Harley-Davidson UMG: The Police Bike Built to Beat Indian in New York
Harley-Davidson built the UMG for one very specific job: convince the New York Police Department to give up Indian motorcycles. Since the inception of the NYPD Motor-Cycle Squad in 1911, New York had used Indians, and by the late 1930s the Indian Chief was the motorcycle Harley had to beat.
That makes the UMG one of Harley-Davidson’s more unusual police motorcycles. It was not just a standard U-series flathead with police equipment bolted on. Harley built it to answer New York’s Indian-based expectations, right down to the controls, ignition system, and paint.
Indian’s Hold on the NYPD Motor-Cycle Squad
For a city police department, a motorcycle was not judged only by horsepower or price. Officers had to trust it in traffic, mechanics had to keep it working, and city buyers had to believe the supplier could support the fleet. Indian had already earned a strong reputation in police work, from large-department patrol machines to earlier Indian law-enforcement machines built around quick response and daily duty.
By 1937, Harley-Davidson had spent years trying to grow its police business. The UMG fits into Harley’s broader 1930s police-bike push, but it went further than a normal police-package motorcycle. Instead of asking NYPD officers to adapt to a conventional Harley layout, the company built a motorcycle that deliberately felt closer to the Indian Chief they already knew.
A Harley Built to Feel Like an Indian
The basic motorcycle was Harley-Davidson underneath. The UMG used a 74-cubic-inch U-series side-valve V-twin mated to a three-speed transmission. That put it in the same broad working class as Harley’s big flatheads, but the details around the engine and chassis made the UMG stand apart from an ordinary Model U.
In the 1937 NYPD comparison photo, the Indian Chief is on the left and the Harley-Davidson UMG is on the right. Harley’s purpose is obvious. The company was not merely offering New York a different motorcycle; it was trying to remove as many objections as possible by giving the department a Harley that copied the practical habits of the Indian.
Magneto, Generator, and Batteryless Reliability
One of the biggest departures from a regular Harley police machine was the ignition system. The UMG used magneto ignition coupled to a generator, a batteryless arrangement intended to satisfy an NYPD reliability requirement. The idea was simple: if the motorcycle did not depend on a battery for ignition, there was one less failure point to strand an officer.
The engine detail photo shows that change clearly.
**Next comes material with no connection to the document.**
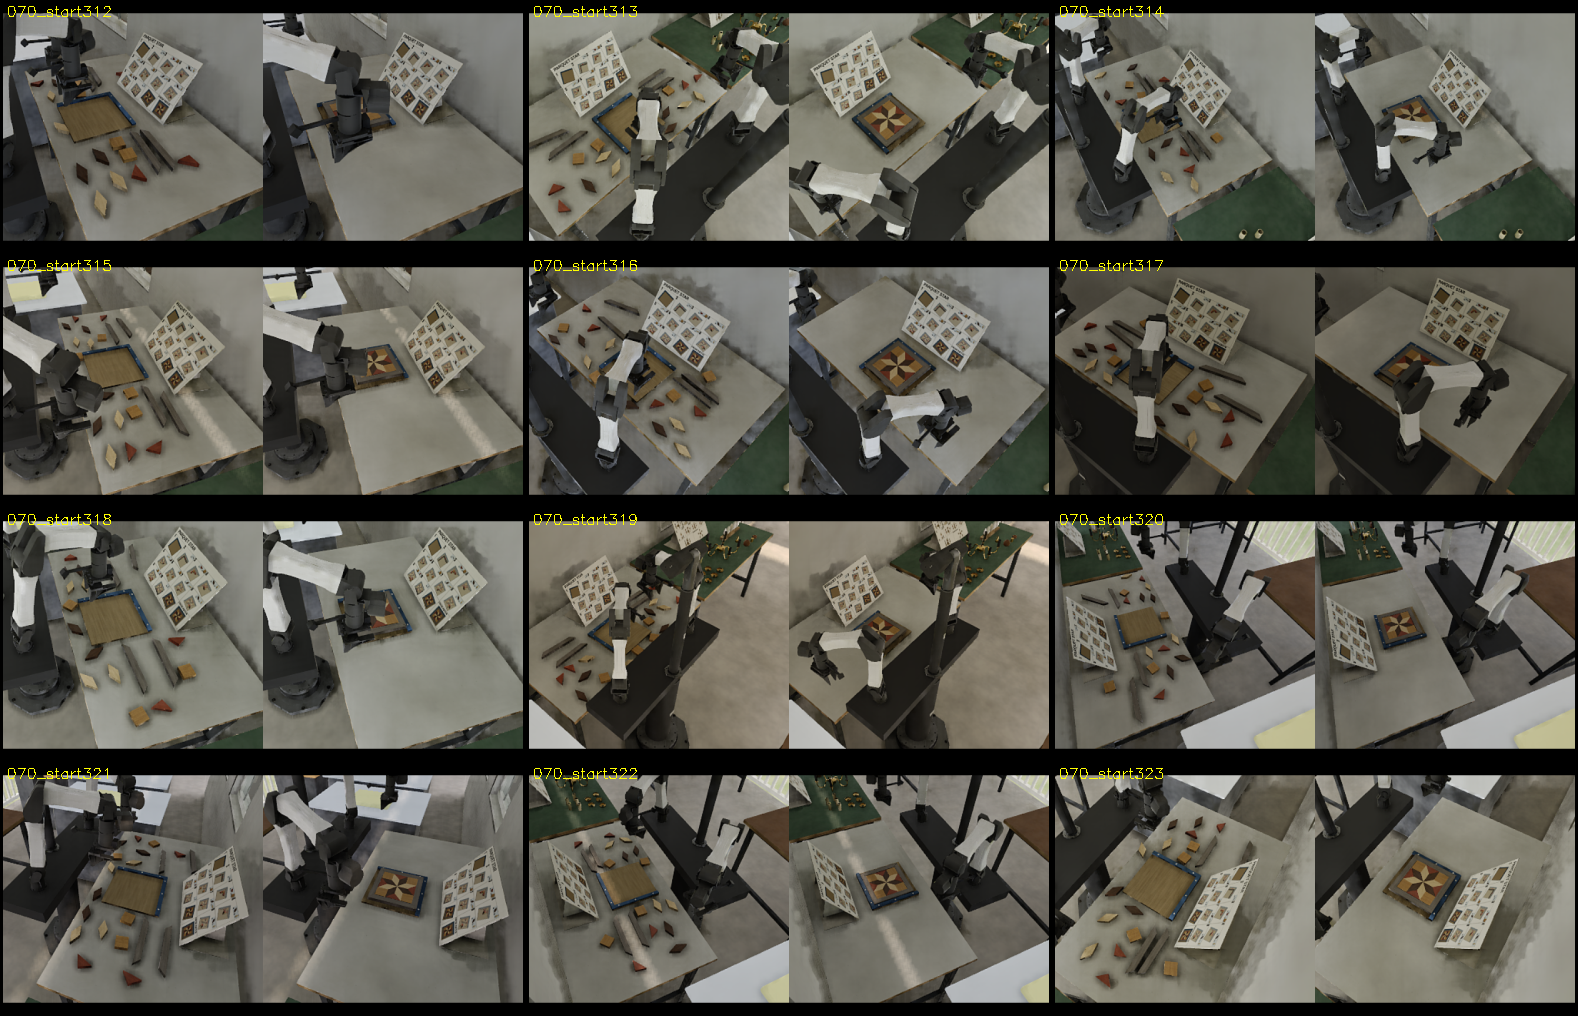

There is no normal Harley timer in the place where a rider would expect to see one on a standard Harley flathead. That absence is one of the easiest ways to understand how seriously Harley took the NYPD specification. This was a purpose-built attempt to match what New York wanted, not just a catalog police model with different paint.
Reversed Controls and Indian Red Paint
The UMG’s controls followed the same logic. Harley reversed the layout so the hand shifter was mounted on the right side of the tank, the throttle was on the left, and the spark advance was on the right. Harley even reversed the action of the foot clutch so it engaged when the lever was rocked backward.
Those changes made the UMG much more familiar to an Indian rider, but they also made it a strange machine by Harley standards. To complete the effect, the tanks and fenders were painted a dark red that was very close in spirit to Indian Red. The old saying that imitation is the sincerest form of flattery applies here: Harley-Davidson was trying to beat Indian by building a police motorcycle that acted and looked enough like one to make the switch easy.
Production, Survivors, and the Failed NYPD Bid
Harley-Davidson produced the UMG from 1937 to 1939, but production numbers are not firmly documented. Surviving accounts often estimate the run under or around 400 motorcycles, and that figure should be treated as an estimate rather than a verified factory total.
The meaning of the UMG name is also best handled carefully. The initials are often treated as a reference to the Model U base and the magneto-generator equipment, but surviving records do not appear to give a clean factory definition. What is clear is the job the motorcycle was built to do: compete directly with Indian for New York police work.
One of the best-known surviving examples has been displayed at Wheels Through Time in Maggie Valley, North Carolina. That surviving motorcycle helps explain why the UMG has become such an interesting footnote for Harley and police-motorcycle collectors. It was rare, highly specific, and built for a customer Harley badly wanted but could not win at the time.
What Happened After Indian
The UMG did not unseat Indian as the NYPD’s motorcycle of choice. Indian remained the department’s familiar supplier, and Harley’s Indian-like flathead quietly disappeared after its short production run. It was not until Indian’s decline in the early 1950s, and the years that followed, that Harley-Davidson finally became the common name on New York police motorcycles.
Harley eventually won the kind of police work it had chased in the 1930s, but not with this motorcycle. The UMG was a bold, almost stubborn attempt to build a Harley that could pass for an Indian in the eyes of New York officers, and its failure shows just how hard it can be to break a department’s loyalty to a proven service machine.